Laofa se figea. L’Autre utilisait rarement le “je”. Quand sa personnalité s’affirmait autant, ça annonçait les ennuis. Et en même temps, c’était vrai… Elle ne savait pas faire mentir son masque, mais l’Autre… Elle avait utilisé une fois cette capacité.
Céder la place à l’Autre, même un peu, c’était risqué. C’était aussi tentant, parfois, car l’Autre savait des choses qu’elle-même ne pouvait pas faire.
-Je suis là pour t’aider. Te rendre forte.
-Né, tu es là pour tuer et prendre ma place pour le faire.
-Je ne suis qu’une part de toi.
-Je souscris de moins en moins à cette théorie. Même si c’est le cas, ça ne change pas grand chose. Je ne veux pas que tu fasses du mal à mes amis.
La voix ne répondit rien. Elle savait que Laofa avait déjà accepté.
-Qu’est-ce qui me perturbe autant, finalement, avec mon Guerrier ? Je comprends qu’il faille garder le secret. Cela nous est utile à tous les deux.
-Il se sert de toi.
-Et moi de lui. On est juste deux homins forcés à la solitude qui se réconfortent un peu.

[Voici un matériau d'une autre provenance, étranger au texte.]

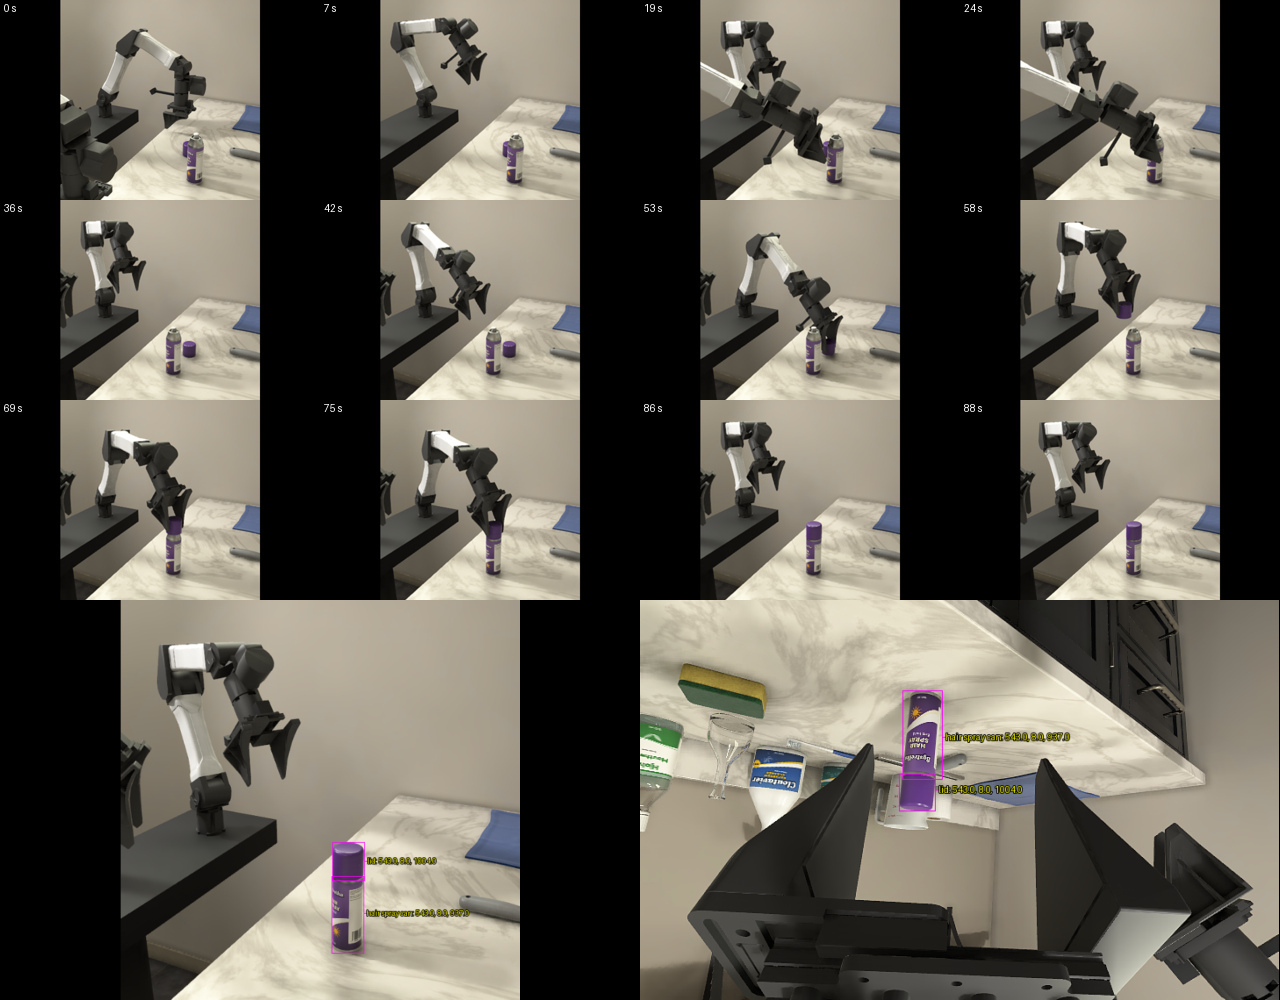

-Oy, c’est ça qui te perturbe ! C’est pas ton Rouge. Tu ne peux pas le laisser faire danser ton cœur, ni croire que cela va durer toujours. Tu ne fonderas jamais de famille avec lui. Tu ne vieilliras pas à ses côtés. Tu ne peux même pas lui demander du soutien dans tes recherches, du soutien pour faire face à ta corruption. C’est qu’une grenouille verte, même si c’est une sacré grenouille !
Laofa reste figée d’étonnement, de stupéfaction. Puis s’effondre et pleure à chaudes larmes devant la vérité qu’elle vient de trouver.
Elle se laisse enfin aller à vider sa gourde, puis anesthésiée, prend la direction de Thésos et finit la soirée en vidant la cave de Pecus Cegrips.